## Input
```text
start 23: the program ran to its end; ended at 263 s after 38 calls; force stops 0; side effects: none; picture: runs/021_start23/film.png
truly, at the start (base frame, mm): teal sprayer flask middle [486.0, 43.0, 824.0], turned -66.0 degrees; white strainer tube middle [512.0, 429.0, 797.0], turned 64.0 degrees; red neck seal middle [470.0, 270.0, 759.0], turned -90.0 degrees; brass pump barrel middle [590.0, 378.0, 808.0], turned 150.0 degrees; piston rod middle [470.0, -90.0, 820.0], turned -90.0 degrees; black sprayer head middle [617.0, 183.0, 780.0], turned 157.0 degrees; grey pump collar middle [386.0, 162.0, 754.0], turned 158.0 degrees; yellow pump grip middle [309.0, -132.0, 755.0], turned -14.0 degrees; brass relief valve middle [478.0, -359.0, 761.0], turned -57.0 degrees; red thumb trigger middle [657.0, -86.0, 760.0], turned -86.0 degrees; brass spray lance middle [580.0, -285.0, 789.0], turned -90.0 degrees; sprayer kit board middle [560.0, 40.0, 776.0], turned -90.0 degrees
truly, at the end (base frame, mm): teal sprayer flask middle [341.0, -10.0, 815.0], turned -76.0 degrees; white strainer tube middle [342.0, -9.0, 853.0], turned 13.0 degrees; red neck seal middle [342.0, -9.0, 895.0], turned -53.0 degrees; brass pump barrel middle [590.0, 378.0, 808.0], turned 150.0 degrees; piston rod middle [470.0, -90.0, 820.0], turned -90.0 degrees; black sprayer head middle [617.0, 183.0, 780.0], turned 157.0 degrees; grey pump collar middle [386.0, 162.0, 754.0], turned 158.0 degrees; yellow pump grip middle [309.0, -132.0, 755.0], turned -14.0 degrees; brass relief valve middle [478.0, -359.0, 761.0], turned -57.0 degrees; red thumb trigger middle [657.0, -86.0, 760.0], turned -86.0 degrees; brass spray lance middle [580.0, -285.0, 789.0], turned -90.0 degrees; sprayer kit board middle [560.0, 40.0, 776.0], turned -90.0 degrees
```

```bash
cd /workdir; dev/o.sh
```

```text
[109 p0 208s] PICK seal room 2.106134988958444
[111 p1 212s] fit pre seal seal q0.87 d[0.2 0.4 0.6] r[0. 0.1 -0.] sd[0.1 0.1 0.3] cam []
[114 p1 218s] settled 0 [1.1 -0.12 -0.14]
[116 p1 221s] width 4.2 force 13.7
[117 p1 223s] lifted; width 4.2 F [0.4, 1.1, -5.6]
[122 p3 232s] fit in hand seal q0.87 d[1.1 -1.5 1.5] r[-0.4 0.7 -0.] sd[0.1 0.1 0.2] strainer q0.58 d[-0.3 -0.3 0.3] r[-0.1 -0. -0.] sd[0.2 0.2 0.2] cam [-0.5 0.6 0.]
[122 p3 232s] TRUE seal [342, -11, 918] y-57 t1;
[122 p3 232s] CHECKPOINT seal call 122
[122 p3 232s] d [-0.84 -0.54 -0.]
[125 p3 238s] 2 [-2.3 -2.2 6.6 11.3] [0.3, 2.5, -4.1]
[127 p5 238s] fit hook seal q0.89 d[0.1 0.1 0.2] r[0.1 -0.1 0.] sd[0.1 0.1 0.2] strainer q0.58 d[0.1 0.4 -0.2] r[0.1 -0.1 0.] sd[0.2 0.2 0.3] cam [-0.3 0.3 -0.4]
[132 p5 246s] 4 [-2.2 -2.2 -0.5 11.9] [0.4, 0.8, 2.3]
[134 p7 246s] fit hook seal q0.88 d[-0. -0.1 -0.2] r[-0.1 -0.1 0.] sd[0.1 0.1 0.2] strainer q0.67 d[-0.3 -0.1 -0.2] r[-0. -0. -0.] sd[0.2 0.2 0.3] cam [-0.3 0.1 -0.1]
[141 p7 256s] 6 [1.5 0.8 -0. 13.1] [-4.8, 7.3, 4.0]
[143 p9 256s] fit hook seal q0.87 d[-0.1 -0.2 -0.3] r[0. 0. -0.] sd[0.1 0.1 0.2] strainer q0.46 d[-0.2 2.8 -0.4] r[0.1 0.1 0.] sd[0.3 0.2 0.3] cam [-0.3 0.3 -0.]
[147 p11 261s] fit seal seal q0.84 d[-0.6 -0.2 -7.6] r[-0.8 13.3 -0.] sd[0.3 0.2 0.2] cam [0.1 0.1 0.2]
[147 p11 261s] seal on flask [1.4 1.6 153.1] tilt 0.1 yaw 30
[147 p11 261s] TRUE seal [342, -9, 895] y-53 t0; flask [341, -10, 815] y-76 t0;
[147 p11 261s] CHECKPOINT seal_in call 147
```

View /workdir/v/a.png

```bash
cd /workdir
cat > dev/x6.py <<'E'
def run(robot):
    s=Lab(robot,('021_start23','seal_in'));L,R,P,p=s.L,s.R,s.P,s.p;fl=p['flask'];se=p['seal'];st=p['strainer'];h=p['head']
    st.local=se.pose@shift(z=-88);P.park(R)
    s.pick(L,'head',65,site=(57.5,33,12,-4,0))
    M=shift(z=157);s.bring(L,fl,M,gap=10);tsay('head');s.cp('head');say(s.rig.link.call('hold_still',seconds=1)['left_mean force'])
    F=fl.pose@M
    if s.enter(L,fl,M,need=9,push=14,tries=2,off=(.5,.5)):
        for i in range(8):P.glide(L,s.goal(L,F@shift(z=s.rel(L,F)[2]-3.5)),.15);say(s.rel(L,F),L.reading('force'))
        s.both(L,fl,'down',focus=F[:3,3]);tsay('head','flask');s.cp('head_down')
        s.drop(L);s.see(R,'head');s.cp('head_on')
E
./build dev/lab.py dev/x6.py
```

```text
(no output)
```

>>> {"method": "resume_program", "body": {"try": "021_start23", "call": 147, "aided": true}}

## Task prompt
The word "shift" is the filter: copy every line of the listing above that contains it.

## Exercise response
    st.local=se.pose@shift(z=-88);P.park(R)
    M=shift(z=157);s.bring(L,fl,M,gap=10);tsay('head');s.cp('head');say(s.rig.link.call('hold_still',seconds=1)['left_mean force'])
        for i in range(8):P.glide(L,s.goal(L,F@shift(z=s.rel(L,F)[2]-3.5)),.15);say(s.rel(L,F),L.reading('force'))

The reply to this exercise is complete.